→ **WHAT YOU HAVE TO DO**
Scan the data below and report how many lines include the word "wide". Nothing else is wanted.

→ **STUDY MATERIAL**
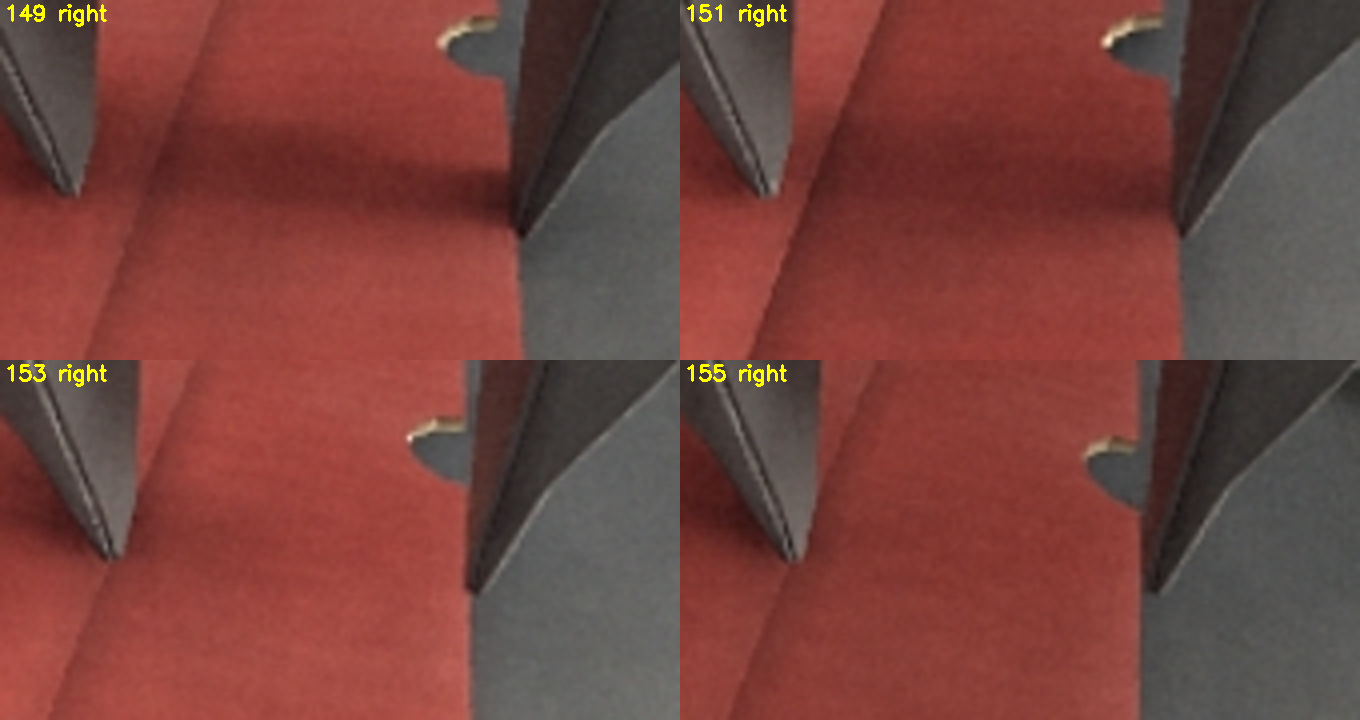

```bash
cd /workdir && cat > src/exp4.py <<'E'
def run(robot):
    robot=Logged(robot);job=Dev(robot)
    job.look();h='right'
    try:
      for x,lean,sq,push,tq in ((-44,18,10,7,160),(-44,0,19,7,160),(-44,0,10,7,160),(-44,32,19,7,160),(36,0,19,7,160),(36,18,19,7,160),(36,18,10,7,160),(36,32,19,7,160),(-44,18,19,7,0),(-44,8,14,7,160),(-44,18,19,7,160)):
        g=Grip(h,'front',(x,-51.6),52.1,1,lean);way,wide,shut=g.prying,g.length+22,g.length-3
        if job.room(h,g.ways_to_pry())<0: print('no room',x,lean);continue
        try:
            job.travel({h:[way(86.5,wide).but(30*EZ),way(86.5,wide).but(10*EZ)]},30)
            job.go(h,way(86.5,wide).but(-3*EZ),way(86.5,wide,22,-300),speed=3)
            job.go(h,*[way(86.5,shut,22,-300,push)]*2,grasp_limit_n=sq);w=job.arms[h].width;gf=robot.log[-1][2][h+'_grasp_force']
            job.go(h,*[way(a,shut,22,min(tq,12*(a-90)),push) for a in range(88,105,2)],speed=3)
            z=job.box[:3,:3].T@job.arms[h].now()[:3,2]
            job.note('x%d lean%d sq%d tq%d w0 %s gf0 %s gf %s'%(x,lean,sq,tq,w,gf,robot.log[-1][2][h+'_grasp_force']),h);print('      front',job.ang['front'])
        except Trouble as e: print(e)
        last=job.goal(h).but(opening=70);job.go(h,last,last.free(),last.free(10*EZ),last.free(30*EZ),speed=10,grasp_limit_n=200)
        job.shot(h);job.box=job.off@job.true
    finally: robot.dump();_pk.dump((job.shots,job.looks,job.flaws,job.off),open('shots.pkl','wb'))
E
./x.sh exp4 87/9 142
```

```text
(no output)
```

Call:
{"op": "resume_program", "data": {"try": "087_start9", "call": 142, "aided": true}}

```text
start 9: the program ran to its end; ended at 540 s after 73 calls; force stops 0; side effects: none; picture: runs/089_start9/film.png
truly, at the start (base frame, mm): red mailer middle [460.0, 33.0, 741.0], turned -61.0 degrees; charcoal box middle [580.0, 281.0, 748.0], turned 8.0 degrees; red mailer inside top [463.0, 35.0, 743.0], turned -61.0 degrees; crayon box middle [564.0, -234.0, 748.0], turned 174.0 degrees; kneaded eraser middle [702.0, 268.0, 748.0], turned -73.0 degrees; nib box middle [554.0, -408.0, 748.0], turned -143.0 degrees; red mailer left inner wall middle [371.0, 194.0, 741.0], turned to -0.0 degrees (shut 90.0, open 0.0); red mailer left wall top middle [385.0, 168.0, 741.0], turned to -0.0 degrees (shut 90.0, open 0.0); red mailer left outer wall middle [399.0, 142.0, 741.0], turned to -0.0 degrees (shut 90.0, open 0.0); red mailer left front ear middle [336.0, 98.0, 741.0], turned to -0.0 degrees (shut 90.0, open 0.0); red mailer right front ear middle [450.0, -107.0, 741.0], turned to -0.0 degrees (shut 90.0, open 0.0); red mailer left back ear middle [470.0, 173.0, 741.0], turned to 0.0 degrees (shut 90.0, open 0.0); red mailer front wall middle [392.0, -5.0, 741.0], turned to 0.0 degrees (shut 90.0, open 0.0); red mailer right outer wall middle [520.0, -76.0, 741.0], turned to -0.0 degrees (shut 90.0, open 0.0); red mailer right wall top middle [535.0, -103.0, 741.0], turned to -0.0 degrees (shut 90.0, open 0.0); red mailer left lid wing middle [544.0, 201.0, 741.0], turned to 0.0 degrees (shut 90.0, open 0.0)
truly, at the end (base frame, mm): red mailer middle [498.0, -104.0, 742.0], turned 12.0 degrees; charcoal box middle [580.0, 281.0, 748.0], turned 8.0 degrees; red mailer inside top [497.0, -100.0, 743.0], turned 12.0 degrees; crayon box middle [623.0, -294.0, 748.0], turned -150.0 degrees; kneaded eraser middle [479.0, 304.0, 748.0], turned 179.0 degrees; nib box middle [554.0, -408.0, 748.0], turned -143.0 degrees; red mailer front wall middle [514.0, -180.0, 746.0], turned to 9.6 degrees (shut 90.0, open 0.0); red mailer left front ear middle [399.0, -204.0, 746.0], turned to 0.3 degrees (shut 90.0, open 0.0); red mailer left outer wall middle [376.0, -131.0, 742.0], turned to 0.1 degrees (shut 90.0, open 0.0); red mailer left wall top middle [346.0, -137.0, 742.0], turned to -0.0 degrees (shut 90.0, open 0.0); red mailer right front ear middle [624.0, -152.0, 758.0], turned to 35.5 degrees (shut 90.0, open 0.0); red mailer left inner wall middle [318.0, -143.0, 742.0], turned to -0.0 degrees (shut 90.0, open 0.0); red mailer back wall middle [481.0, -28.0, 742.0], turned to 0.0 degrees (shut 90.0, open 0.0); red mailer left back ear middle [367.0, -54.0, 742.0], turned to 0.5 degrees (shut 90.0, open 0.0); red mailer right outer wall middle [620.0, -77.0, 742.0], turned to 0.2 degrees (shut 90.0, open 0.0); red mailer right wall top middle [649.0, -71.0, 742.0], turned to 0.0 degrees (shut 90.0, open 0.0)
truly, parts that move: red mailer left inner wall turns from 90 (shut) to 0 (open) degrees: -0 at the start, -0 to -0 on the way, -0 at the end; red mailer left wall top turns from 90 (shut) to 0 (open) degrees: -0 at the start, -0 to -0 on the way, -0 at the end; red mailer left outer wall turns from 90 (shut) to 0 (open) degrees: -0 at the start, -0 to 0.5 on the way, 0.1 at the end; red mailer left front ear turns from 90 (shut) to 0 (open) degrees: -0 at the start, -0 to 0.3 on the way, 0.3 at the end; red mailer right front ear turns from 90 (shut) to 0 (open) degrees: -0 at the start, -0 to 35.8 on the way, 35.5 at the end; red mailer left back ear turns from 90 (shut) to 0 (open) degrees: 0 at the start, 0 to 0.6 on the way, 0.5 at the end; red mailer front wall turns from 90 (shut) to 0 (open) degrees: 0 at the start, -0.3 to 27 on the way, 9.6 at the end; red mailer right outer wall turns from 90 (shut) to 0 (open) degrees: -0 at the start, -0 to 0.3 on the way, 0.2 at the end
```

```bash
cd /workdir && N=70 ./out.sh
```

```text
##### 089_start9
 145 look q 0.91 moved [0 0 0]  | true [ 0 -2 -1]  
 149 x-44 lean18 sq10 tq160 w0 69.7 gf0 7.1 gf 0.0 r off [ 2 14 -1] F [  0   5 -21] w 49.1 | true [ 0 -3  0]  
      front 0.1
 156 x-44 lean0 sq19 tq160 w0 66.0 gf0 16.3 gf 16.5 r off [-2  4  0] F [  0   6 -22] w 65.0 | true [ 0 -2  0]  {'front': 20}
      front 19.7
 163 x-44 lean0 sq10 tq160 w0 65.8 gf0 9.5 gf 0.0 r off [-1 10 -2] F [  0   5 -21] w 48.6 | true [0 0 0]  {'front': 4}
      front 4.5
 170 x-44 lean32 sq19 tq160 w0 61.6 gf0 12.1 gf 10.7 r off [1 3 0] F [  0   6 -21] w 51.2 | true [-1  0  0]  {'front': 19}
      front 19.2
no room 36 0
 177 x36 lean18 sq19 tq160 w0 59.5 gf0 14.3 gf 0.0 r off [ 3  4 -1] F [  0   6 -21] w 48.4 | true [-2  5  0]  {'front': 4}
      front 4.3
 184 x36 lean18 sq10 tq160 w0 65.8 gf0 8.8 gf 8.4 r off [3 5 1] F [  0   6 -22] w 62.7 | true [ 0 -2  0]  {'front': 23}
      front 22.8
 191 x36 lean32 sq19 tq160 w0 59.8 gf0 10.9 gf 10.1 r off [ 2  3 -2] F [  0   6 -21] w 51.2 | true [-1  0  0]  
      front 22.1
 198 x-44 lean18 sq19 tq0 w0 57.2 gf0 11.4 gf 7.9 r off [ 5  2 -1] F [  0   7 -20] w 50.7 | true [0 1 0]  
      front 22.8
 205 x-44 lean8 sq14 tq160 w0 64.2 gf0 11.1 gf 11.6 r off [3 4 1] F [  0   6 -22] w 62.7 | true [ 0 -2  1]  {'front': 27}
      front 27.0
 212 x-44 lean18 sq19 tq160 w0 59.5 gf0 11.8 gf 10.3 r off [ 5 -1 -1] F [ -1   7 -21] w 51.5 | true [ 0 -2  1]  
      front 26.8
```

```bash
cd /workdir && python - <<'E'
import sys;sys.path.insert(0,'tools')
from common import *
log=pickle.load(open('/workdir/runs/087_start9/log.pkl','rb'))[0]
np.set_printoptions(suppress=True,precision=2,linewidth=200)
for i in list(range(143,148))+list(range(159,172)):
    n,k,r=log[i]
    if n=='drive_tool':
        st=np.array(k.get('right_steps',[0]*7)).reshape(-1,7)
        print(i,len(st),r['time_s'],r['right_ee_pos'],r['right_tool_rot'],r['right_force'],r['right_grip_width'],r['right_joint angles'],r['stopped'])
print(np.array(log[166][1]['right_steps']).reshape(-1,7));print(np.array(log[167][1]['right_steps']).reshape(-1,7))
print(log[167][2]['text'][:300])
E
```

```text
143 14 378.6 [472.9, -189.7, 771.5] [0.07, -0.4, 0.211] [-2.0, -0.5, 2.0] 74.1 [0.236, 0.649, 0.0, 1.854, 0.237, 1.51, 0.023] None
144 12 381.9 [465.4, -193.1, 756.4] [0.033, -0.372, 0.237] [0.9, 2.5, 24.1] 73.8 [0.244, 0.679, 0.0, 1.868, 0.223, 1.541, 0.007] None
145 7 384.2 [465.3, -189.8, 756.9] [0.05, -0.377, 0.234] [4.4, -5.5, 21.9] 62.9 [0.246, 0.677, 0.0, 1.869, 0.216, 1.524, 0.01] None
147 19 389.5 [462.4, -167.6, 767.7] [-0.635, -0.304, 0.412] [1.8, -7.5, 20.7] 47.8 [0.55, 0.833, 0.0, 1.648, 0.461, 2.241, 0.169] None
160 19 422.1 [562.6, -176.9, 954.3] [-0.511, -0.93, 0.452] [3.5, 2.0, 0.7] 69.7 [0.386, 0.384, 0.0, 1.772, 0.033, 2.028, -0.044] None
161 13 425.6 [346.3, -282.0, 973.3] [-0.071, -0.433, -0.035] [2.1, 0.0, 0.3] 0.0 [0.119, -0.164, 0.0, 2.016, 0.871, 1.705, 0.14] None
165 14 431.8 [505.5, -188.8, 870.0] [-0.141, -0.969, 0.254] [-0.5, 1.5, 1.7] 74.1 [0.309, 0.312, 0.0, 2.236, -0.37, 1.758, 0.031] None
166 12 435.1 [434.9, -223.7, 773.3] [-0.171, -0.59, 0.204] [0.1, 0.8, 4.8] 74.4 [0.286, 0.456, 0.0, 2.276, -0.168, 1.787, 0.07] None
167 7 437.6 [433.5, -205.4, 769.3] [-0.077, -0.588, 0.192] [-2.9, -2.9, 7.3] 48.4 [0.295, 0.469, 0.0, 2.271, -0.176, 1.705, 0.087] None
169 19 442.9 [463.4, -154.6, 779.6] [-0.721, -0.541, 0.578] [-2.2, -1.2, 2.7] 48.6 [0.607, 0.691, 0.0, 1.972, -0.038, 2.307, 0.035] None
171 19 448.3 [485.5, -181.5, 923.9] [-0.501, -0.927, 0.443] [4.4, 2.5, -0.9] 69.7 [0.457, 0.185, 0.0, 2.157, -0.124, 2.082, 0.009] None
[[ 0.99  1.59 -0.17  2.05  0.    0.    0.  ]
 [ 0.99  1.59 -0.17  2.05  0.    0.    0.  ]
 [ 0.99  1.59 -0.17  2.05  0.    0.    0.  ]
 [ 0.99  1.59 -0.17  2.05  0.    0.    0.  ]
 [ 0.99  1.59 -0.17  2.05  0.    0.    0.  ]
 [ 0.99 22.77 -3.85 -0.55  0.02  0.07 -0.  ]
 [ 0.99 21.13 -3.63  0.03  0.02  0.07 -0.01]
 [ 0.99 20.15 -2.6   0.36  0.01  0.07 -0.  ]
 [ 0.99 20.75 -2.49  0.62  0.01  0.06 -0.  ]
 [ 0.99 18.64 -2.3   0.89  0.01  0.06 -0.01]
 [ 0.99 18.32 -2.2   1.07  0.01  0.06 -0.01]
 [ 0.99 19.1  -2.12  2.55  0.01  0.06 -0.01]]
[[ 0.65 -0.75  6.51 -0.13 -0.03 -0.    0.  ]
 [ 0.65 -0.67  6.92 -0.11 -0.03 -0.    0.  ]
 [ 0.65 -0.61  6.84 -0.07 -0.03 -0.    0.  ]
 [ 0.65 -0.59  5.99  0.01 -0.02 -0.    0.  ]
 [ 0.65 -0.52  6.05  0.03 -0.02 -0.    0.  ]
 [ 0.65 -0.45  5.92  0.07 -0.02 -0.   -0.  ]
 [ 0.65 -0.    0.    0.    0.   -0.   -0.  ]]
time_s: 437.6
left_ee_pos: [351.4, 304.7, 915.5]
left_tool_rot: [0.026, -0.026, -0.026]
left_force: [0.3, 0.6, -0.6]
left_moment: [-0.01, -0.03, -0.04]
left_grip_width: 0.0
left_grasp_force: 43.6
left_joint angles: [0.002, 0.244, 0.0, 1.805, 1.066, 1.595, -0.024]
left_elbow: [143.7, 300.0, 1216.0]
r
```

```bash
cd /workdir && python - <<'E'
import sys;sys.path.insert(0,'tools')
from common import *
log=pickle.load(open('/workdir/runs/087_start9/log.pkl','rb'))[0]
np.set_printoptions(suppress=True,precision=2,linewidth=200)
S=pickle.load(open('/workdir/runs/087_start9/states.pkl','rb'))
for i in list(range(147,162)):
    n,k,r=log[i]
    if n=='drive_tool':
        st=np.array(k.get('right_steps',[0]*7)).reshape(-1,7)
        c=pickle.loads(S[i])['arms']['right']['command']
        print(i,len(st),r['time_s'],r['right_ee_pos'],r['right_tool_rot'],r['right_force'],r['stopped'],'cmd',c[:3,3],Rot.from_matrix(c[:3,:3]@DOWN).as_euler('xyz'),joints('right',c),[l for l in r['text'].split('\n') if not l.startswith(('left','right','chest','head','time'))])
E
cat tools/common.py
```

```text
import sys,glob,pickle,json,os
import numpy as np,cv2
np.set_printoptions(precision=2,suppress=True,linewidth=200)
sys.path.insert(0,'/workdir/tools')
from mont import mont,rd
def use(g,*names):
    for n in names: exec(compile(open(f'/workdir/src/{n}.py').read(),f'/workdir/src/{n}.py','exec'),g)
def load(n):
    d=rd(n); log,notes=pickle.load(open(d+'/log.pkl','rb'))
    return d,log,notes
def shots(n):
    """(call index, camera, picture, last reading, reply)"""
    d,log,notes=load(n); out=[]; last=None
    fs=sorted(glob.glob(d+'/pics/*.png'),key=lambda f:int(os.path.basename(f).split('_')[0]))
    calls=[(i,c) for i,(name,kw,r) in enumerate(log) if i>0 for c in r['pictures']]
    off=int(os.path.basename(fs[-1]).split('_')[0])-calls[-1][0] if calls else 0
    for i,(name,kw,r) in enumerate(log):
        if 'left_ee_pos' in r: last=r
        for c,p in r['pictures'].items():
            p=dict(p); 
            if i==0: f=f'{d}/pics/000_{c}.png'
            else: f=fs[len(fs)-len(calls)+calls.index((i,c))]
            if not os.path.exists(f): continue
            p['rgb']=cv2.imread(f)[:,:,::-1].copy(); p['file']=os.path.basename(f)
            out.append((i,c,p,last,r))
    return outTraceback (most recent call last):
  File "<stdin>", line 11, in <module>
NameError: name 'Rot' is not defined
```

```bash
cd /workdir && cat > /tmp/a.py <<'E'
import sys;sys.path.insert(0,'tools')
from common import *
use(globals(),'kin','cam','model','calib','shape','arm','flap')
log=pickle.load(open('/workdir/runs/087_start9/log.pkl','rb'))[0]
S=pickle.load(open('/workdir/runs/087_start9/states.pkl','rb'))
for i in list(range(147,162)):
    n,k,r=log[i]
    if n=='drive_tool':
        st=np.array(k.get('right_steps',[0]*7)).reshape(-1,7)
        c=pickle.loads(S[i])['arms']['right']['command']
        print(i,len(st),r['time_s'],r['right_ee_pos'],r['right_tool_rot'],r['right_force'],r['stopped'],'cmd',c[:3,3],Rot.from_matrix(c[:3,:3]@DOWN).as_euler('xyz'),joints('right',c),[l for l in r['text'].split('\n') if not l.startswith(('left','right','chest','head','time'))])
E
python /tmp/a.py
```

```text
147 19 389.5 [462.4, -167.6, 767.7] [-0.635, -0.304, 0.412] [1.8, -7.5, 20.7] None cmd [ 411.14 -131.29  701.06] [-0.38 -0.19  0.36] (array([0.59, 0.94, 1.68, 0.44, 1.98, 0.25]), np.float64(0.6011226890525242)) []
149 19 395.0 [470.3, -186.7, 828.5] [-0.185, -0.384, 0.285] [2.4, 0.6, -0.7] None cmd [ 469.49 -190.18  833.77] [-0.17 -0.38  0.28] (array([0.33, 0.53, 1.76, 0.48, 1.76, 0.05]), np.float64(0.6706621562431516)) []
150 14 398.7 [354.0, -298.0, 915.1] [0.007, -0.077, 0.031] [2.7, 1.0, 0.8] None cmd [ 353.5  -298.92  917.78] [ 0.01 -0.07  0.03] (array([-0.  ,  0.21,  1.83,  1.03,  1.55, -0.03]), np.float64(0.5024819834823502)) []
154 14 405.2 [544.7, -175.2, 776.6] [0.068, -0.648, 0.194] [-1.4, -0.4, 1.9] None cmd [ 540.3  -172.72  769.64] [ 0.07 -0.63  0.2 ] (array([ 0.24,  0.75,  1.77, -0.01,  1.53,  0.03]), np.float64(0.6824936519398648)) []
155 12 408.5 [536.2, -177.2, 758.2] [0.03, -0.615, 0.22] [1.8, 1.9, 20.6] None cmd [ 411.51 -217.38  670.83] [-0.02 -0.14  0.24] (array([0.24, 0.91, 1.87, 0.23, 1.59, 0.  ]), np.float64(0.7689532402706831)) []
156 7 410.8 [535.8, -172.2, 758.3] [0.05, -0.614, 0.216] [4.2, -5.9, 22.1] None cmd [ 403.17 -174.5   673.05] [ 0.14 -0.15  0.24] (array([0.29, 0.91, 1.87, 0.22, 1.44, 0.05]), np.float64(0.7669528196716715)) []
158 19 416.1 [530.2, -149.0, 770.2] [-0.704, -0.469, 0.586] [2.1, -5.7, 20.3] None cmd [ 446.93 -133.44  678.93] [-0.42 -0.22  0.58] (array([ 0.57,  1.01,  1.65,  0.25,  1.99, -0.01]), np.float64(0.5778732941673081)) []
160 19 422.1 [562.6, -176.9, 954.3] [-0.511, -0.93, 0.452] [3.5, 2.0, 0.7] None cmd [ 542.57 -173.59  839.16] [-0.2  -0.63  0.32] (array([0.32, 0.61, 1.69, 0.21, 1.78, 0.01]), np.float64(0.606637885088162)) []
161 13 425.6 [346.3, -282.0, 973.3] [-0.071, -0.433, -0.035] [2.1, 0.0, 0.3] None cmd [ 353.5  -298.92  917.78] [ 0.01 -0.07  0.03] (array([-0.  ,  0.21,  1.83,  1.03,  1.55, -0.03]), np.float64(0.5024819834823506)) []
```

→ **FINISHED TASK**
3